Joel Magid, the Portland musician who earlier this month announced via Facebook that he'd sexually assaulted someone appeared in an interview on KGW, and it's bad.
Magid admits to the assault he described in that post, but denied a second he's been accused of—an accusation that, it's worth noting, preceded his Facebook post (see below).
"I've paid for my one crime more than I think I expected to," he said at one point in the interview. To see public scrutiny as an excessive punishment for a crime says a lot about the way our legal system fails victims of sexual assault. It's a punishment of a kind, sure, but it's one that includes no legal ramifications—something that's all too common in the case of sexual assault. According to the Rape, Abuse, and Incest National Network, only 6 out of 1000 perpetrators of sexual assault will see prison time for it.
But yes, tell me more about how criticism is an excessive punishment for a crime.
I could shout about rape statistics all day—how common it is, how rare false reports really are—but I don't have all day to hide in the whiskey and crying closet, and neither do you. Instead, here's Portland Mercury news reporter Doug Brown, who posted the following on Twitter in response to the interview—including some key transcription of material later deleted by KGW.

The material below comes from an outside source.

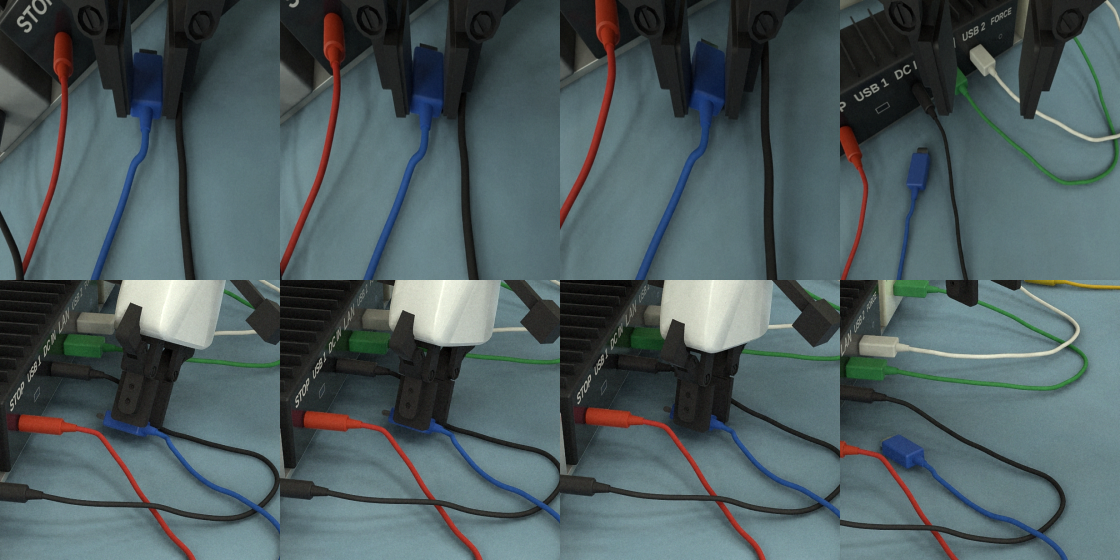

1 - I transcribed (& recorded some https://t.co/nF6TqtTzpO) @ChrisWillisKGW's intwv w/ sexual assaulter Joel Magid b4 @KGWNews took it down
— doug brown (@dougbrown8) September 22, 2016
2- here's how @ChrisWillisKGW framed a question to Joel Magid, about a woman who's long said he raped her: "These crazy claims" pic.twitter.com/gm1I6exmX4
— doug brown (@dougbrown8) September 22, 2016
Keep in mind, @ChrisWillisKGW, this woman has said Joel Magid raped her long before he made his Facebook apology for another sexual assault
— doug brown (@dougbrown8) September 22, 2016
4 - @ChrisWillisKGW you're framing the woman publicly describing her long-term trauma as a crazy opportunist.
— doug brown (@dougbrown8) September 22, 2016
5- @ChrisWillisKGW and you're framing EVERY potential survivor who may come forward with their story as a crazy opportunist
— doug brown (@dougbrown8) September 22, 2016
This problematic framing is also all too common, even from ostensibly serious journalists. From media handling of the Columbia rape case to the story of this botched rape investigation to school administrators' inadequate responses to sexual assault, we've seen it again and again: Victims are discredited by everyone from reporters to law enforcement to onlookers based on sweeping misunderstandings of what rape and sexual assault actually look like and how they affect people. Media narratives that reinforce these myths aren't just misleading: They have the potential to make victims less likely to come forward, for fear of not being believed. That interview is bonkers, yes, but it's also potentially dangerous.
But back to Doug, because KGW's response here also speaks volumes:
16 - @KGWNews I transcribed most the interview (and just paraphrased a number of @ChrisWillisKGW's bumbling questions). I can tweet that out
— doug brown (@dougbrown8) September 22, 2016
17 - you assholes are making me do this on my day off @KGWNews @ChrisWillisKGW
— doug brown (@dougbrown8) September 22, 2016
18- @KGWNews I'm putting my transcript/notes of @ChrisWillisKGW's Joel Magid interview in a publicly available Google Doc right now.